Today that speech has opened the door for me to continue doing stuff that would seem impossible to my former self, which I would never even thought of doing because they seem unfathomable given the condition I had. I always thought I was going to live a relatively quiet life in the sidelines. My greatest fantasy back then was about how nice it would be if I was invited to people’s dinner parties, sitting quietly and listening in (nevertheless appreciated for my silent company), and by the time I was in my thirties I may be able to be relaxed enough to not go running off to de-stress in the bathroom from time to time. Wouldn’t that be lovely?
My life became greater than my fantasies. Now I organize Meetup groups in the New York City area, initiate social outings, and own a Youtube Channel in which I talk about personality types. As the one who formally cannot connect with others, I created and led a popular networking event between creative minds for a group I organize called Creative Instigators. I continue to be a speaker, giving workshops for companies, and I work as a life coach.

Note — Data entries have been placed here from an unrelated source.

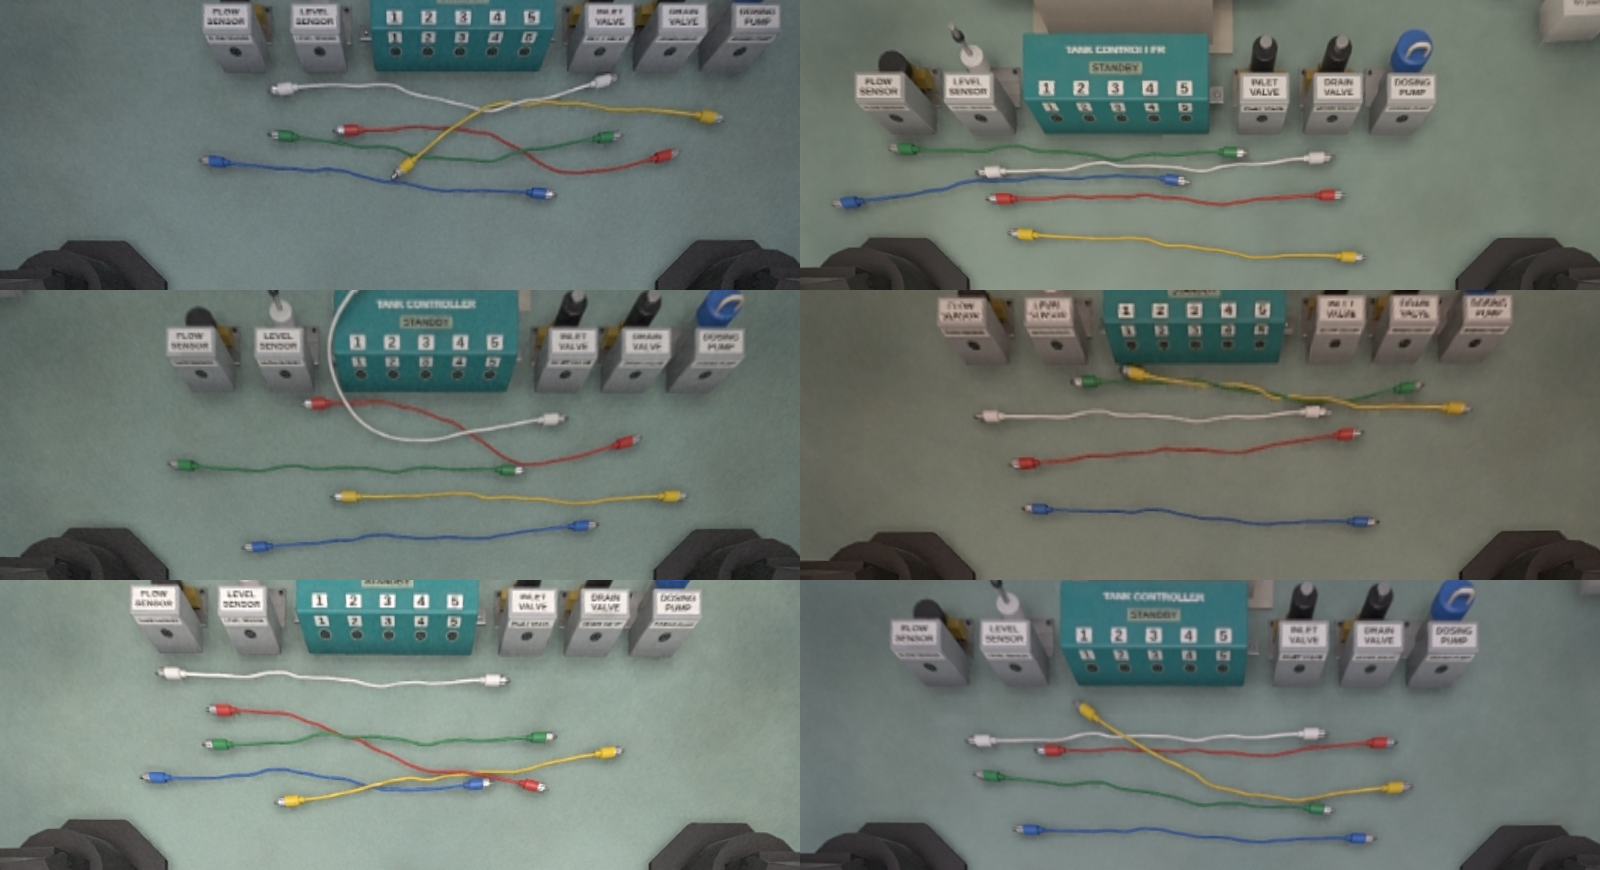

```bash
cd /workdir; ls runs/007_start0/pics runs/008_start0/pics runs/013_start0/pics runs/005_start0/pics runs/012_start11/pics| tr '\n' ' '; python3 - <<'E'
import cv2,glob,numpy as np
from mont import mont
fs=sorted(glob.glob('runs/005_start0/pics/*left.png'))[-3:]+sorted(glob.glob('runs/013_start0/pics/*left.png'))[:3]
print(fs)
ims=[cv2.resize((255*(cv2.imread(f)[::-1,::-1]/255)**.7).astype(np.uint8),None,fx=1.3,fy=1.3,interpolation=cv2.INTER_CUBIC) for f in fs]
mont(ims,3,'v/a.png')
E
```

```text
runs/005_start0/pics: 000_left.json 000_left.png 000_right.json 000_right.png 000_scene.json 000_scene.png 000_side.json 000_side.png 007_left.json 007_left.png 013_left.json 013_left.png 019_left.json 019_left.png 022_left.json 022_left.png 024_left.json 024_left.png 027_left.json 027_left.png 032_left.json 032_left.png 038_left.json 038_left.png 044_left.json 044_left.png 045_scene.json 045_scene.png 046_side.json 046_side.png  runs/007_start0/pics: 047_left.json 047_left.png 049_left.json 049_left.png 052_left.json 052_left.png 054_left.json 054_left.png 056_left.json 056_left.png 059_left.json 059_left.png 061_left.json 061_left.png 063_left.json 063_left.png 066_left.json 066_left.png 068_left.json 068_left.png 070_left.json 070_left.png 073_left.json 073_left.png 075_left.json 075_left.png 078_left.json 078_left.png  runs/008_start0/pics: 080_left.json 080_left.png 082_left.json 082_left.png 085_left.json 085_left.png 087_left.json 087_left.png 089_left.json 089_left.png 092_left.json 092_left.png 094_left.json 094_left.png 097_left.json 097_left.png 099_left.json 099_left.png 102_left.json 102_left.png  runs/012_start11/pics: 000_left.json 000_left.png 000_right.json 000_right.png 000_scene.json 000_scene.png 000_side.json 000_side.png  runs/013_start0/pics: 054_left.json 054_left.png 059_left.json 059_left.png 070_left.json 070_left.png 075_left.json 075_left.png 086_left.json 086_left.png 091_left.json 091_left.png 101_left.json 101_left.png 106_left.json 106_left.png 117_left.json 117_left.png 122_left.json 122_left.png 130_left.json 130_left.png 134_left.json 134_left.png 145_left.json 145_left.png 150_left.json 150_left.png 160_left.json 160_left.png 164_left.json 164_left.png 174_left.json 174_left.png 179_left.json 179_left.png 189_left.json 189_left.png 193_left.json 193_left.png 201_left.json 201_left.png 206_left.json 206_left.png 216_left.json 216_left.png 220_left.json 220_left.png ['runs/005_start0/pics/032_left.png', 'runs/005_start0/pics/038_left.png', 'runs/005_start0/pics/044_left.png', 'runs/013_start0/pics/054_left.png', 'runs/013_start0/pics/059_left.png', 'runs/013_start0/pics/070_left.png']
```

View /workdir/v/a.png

My life is far from a utopia and I continue to struggle. Even though I have the confidence to speak (I even earn money for that once impossible task of “explaining things”), there are more obstacles I have to tackle, like how to keep up the momentum of the Meetups I form, how to be a better, more inspiring leader, and how to say “um” less when I speak. It is funny how today I can berate myself over these prickly problems when my old arch nemesis was good ol’ Social Anxiety itself. I forgot what I used to deal with and thus I can be rather harsh on myself. Those obstacles are simply a few levels up from dealing with social anxiety, as they belong to the same theme. This theme for my life is called “How to Connect with Others,” and in order to play it, I had to start from the ground up, unlike many others who start closer to the middle level.
And that is it. In order to fully understand the theme of connection, unlike many others I had to start from the very bottom. I had to experience how it was like to feel complete powerlessness and deprived of any ability to connect. I think back to my lashing out at the universe and then coming back asking for its assistance as if I were in a tragi-comical relationship, and I knew why what happened to me happened. This journey I had taken was a painful one, but in turn the pain turned into a beautiful story for my life that I will never take back, even if I were tantalized with the option of going back in time so that I can be given the relief of being “socially average” for over the first two and a half decades of life. This terrible sense of lack allowed me to be appreciative of the abundance I was given, to truly understand what it means to connect with others because I had to struggle with it even at the most basic level. And for that, I think the universe made my life into a meaningful artwork.